Pas un seul de ces produits n’est disponible dans un ERP ! Pas un seul ERP ne propose de boutique web native digne de concurrencer ces références non plus. Seul hybris a été racheté par SAP, mais pas intégré.
Si l’on ajoute à cette liste centrée sur le marché français quelques acteurs plus présents aux USA : Commerce Server, IBM WebSphere Commerce, NetSuite et Oracle ATG Web Commerce, seul NetSuite propose une véritable intégration gage de simplicité et d’économie, mais il n’est pas présent en France. OpenERP propose aussi cette intégration, mais pour des entreprises de petite taille.
Notons que Magento et Prestashop proposent grâce à leur écosystème très dynamique des modules (plus de 3 000 adds-on chacun) capables d’apporter des fonctionnalités d’e-mailing et de CRM par exemple. En revanche, ils n’incluent pas de vraies fonctionnalités d’ERP (comptabilité…)
Enfin l’ubiquité des smartphones rend souvent indispensable le développement d’applications e-commerce Android, iOS ou Windows 8. Les offres des grands éditeurs sont encore balbutiantes sur ce terrain. La nouvelle plateforme SalesForce1 dédiée aux mobiles est un début, naturellement hors ERP.

Et demain ?

En raison des acquisitions passées et futures, les acteurs du CRM et du marketing digital ont un travail d’intégration considérable à effectuer. Imaginez la feuille de route d’Adobe qui construit son Marketing Cloud en fusionnant Néolane, Omniture et Day Software.
Cela ne va pas suffire. Si l’e-mail est personnalisé et synchronisé avec le CRM, la boutique web doit l’être aussi dans sa page d’accueil et ses préconisations. C’est ce que fait si bien Amazon mais avec son progiciel développé en interne. De plus, dans chaque canal il faut recueillir le comportement du consommateur pour personnaliser l’interaction dans le prochain point de contact qu’il utilisera.
C’est dans l’optique de cette universalité que l’ERP pourrait reprendre sa place.

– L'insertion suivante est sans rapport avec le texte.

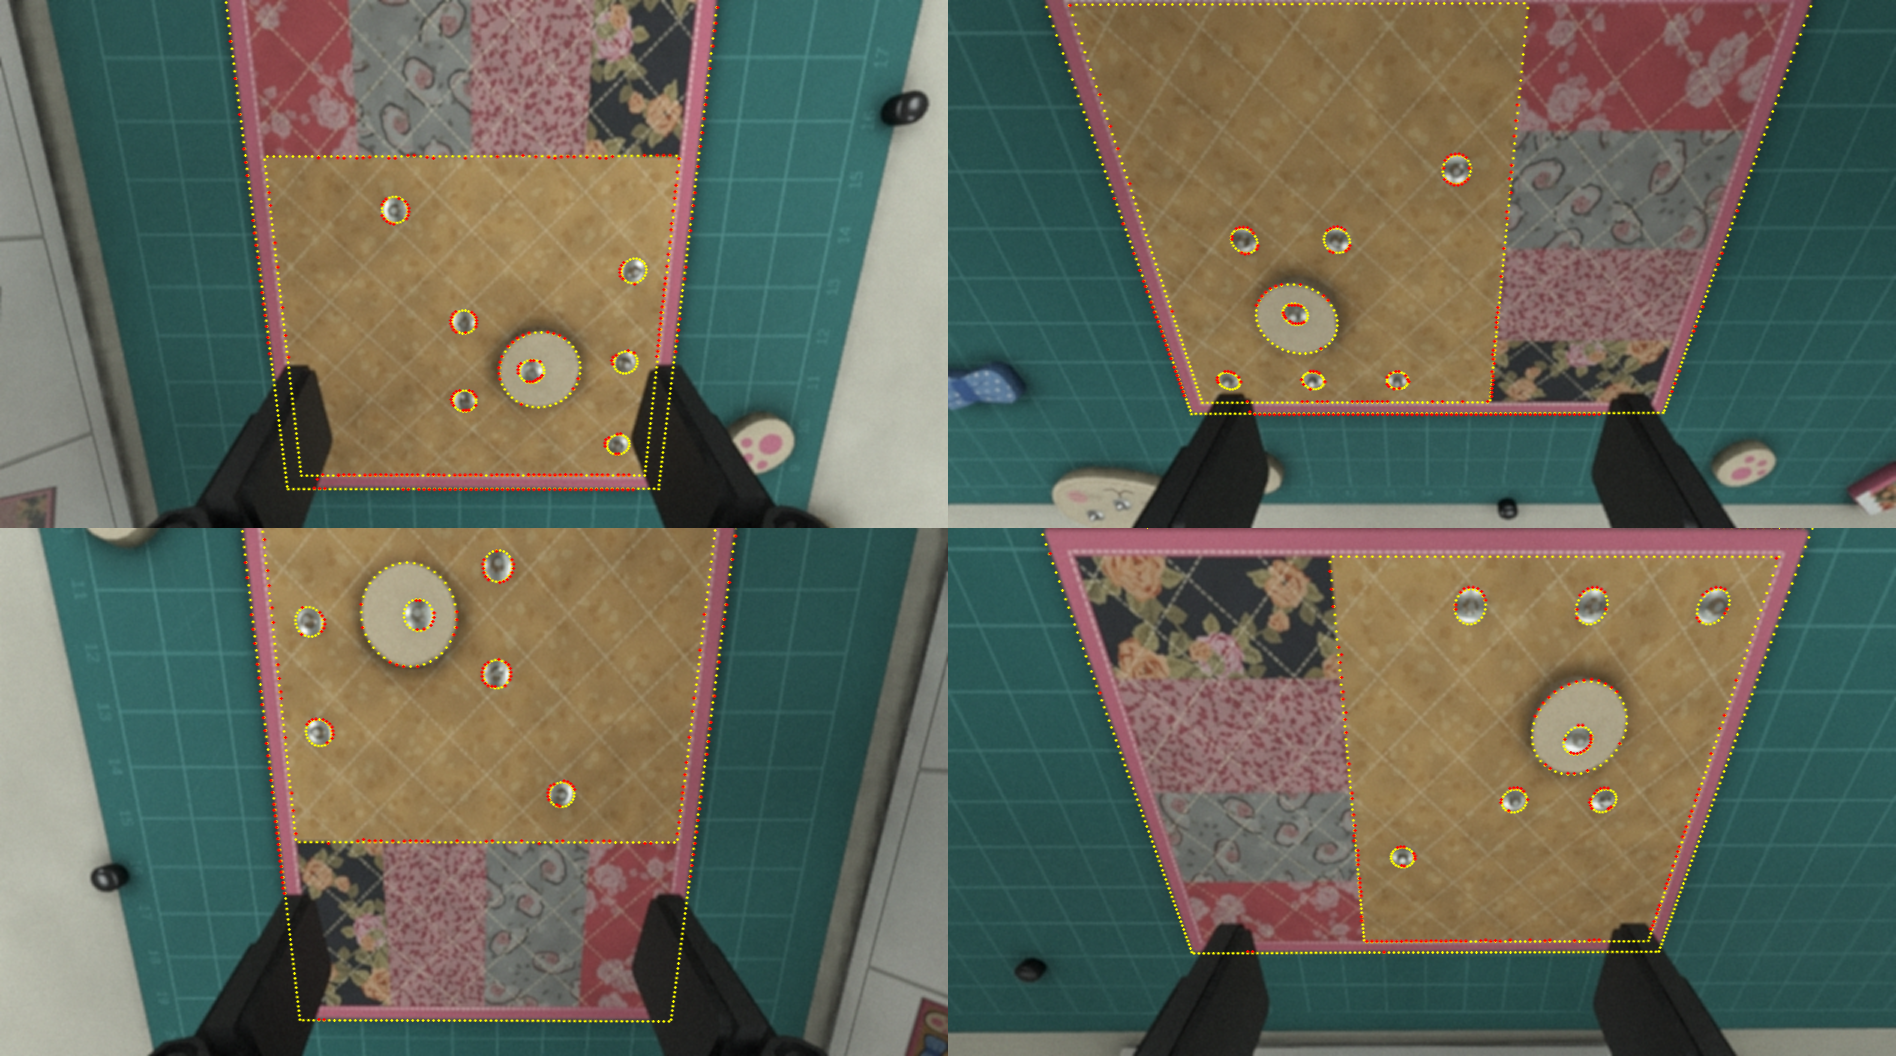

Après avoir vigoureusement plaidé pour la centralisation des informations dans une seule base de données (cf. le livre Softwar de Matthew Symonds paru en 2003) Oracle s’est renié et propose une invraisemblable panoplie d’applications aux fonctions qui se recoupent plus ou moins. Par exemple les préconisations d’Oracle ATG sont préparées par Oracle Endeca mais pas liées à Oracle E-Business Suite. Il n’y a pas de modèle idéal à rechercher de ce côté.

Conclusion

Ce qui est sûr c’est que nos clients n’ont pas attendu pour jongler avec les canaux, et ils trouvent de plus en plus incompréhensible qu’une marque ou une enseigne ne soit pas cohérente sur tous les supports, à chaque point de contact.
  • La solution gagnante viendra-t-elle d’un éditeur de CRM comme SalesForce qui érige son produit en plateforme et l’enrichit de modules tiers regroupés dans un app-store ?
  • D’un éco-système open-source comme Prestashop ou Magento démultiplié par les plug-ins développés par la communauté ?
  • D’un progiciel web privé comme Intershop complété par chaque client à partir du framework intégré ?
  • D’un éditeur d’ERP comme NetSuite qui saura proposer tous les modules métier ET intégrer les modules CRM, marketing digital, e-commerce et suivants ?
Les offres actuelles sont trop incomplètes en standard pour faire vivre l’omni canal. Du coup une mise en œuvre complète est trop chère à installer et trop complexe à maintenir.